Девушка явилась, опустив глаза.
— Как тебе приходится товарищ Бобонин?
— Начальник. Я в ресторане судомойкой числюсь. А сюда убираться хожу. И воопче...
— А он говорит, ты не работница здесь, а «почти жена».
— Жили по современному закону, не венчаны, без лигистрации, фактически... А теперь он мной брезгует. Увольняет.
— Из жен или из работниц?
— По всем линиям, выходит.
— У меня законная жена одна, — недовольно возразил Бобонин. — Моя этика не позволяет...
— Кто же из вас сочиняет, — сказала Парунька. — Вон, товарищ Бобонин говорит теперь, что не ты ему жена... Запутанные отношения...
— Я не знаю, — ответила Фекла, вглядываясь в хмурое лицо Бобонина. — Ведь мы с тобой жили...
— То есть, позволь, в каком смысле? — спросил он строго. Та молчала, смутясь. Парунька ее выручила:
— Ты была у него вроде временной... А настоящая жена у него в деревне осталась, она моя подруга.
Девушка молчала, не подымая глаз. Из них выкатилась крупная слеза, повисла, блестя на щеке.
— Ты мне говорил сперва, что живешь со мной по-честному, взаправду, — вымолвила она, наконец, тихо.

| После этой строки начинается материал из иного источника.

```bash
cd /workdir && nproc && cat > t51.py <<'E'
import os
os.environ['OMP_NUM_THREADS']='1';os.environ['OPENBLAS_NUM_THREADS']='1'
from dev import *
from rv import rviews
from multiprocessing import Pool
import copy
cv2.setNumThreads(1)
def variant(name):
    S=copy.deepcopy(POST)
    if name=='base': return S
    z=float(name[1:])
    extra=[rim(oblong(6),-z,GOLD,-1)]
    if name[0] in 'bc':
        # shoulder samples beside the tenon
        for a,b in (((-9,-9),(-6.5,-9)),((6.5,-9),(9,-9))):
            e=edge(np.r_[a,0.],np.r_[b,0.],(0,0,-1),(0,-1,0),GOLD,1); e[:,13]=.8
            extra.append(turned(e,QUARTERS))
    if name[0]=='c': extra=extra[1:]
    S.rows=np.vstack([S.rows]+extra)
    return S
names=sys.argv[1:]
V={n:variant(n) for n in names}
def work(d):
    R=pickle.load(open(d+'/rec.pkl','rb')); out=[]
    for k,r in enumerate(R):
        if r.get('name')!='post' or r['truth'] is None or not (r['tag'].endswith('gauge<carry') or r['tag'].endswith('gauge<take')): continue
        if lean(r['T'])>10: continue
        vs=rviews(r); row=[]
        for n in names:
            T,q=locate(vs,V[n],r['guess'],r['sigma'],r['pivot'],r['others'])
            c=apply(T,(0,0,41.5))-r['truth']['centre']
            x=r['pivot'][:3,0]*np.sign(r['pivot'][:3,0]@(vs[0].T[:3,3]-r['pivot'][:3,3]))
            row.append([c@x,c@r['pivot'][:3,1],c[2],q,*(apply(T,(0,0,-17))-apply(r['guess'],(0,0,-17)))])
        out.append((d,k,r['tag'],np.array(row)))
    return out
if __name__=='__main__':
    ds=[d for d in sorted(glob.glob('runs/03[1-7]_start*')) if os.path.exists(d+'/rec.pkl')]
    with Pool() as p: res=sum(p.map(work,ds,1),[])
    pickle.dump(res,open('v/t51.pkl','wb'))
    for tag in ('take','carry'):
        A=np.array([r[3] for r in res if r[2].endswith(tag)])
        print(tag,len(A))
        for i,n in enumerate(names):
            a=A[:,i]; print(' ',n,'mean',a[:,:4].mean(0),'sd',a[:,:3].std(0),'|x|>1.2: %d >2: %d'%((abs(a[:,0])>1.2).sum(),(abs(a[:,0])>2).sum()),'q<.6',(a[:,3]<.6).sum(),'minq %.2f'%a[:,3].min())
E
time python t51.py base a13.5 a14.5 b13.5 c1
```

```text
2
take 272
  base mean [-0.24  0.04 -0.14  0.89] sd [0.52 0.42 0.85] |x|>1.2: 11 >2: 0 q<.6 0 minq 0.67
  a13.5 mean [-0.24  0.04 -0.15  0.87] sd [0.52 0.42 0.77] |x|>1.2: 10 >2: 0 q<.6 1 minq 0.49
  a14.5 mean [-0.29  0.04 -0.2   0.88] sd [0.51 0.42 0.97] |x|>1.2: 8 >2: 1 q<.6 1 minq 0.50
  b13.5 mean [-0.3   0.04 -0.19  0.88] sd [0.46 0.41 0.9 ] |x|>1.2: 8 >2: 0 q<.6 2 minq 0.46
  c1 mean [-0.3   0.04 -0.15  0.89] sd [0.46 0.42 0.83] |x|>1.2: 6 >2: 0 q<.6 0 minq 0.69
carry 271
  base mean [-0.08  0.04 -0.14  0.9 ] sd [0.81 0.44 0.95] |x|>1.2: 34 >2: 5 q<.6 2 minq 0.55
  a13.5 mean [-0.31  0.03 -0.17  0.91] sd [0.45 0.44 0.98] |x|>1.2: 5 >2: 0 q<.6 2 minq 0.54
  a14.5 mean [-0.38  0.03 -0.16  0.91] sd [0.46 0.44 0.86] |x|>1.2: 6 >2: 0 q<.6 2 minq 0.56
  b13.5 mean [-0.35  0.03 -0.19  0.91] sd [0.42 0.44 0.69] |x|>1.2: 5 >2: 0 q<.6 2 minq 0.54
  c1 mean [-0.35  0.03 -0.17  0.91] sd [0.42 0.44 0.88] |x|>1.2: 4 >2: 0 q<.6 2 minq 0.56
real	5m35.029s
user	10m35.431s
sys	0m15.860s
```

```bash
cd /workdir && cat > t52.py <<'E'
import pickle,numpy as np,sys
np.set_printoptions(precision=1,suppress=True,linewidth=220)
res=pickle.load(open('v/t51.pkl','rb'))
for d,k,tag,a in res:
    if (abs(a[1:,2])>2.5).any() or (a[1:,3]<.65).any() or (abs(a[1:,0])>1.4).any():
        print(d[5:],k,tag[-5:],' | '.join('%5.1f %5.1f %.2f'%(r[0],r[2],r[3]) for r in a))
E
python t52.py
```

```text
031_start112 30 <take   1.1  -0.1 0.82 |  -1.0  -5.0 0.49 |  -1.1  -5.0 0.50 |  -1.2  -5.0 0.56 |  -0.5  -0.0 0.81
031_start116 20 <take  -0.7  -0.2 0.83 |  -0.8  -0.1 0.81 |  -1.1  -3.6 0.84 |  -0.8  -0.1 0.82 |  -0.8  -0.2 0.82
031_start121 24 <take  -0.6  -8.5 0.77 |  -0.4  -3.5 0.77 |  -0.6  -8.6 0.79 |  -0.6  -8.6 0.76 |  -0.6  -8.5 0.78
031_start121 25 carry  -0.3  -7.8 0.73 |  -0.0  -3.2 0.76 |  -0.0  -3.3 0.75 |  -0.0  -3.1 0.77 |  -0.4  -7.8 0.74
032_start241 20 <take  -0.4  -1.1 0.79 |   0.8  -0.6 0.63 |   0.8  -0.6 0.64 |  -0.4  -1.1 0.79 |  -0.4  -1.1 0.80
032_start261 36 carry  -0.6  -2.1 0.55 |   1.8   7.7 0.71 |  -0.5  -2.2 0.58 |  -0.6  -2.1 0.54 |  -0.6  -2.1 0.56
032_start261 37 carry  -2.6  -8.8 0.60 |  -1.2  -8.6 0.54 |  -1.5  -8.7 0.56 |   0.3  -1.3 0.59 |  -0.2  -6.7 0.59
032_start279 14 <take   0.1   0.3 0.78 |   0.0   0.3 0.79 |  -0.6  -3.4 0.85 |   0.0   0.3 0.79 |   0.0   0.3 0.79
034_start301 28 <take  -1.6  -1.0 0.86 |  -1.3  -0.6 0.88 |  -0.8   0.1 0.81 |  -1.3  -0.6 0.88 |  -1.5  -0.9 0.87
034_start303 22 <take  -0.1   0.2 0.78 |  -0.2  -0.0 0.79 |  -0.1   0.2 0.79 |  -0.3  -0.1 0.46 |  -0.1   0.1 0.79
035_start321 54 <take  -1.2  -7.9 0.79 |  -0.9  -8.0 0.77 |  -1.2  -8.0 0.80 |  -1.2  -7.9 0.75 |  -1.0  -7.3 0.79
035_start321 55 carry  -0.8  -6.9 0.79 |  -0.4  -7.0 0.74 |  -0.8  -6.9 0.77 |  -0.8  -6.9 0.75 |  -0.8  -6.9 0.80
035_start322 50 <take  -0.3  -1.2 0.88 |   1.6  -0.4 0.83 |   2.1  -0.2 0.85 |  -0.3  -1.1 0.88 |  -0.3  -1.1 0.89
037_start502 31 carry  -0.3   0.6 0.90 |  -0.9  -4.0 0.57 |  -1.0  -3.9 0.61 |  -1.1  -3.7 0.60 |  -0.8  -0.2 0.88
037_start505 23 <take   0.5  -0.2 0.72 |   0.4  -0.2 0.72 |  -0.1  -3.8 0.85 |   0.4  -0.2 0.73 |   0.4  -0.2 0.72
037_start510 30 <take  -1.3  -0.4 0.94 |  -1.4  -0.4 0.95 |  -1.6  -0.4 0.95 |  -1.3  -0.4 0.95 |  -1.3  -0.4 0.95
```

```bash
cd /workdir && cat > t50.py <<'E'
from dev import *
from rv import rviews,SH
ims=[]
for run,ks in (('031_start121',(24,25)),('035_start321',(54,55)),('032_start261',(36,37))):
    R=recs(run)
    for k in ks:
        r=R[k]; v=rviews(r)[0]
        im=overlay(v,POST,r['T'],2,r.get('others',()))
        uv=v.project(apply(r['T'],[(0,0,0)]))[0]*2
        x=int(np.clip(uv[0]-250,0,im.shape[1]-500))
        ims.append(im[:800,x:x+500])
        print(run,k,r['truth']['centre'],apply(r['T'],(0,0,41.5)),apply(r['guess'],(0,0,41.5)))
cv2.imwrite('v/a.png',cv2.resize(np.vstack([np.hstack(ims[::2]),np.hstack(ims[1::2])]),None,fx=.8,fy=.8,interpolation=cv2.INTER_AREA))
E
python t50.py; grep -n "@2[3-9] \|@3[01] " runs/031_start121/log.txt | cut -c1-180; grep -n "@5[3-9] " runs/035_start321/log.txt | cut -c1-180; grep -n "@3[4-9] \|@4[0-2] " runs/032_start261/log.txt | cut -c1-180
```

— Взаправду! — передразнил Бобонин. — Лучше слова не нашла! Молчала бы уж лучше, дубовое отродье. Я тебя из грязи вытащил.
Он повернулся к Паруньке и бросил такие слова:
— Она мне прислуга, этим все исчерпывается. А что касаемо личных наших переживаний, то это вопрос частный. В такие вопросы Советская власть носов не сует и совать другим воспрещает. Интимные отношения неподведомственны профсоюзу.
— Но ведь она говорит, что ты муж ей? Ты ее прислугой считаешь, а она тебя мужем. Тут неувязка такая, что и местком обязан нос свой сунуть.
— Это никого не касаемо. Баба может говорить по необразованности, что ей на ум взбредет. А деревенский ум больно непросвещен и глуп. Такому уму верить без проверки — самая опасная история.
Парунька молча поднялась.
— В месткоме разберемся, — сказала она. — Вынужденное сожительство с подчиненной.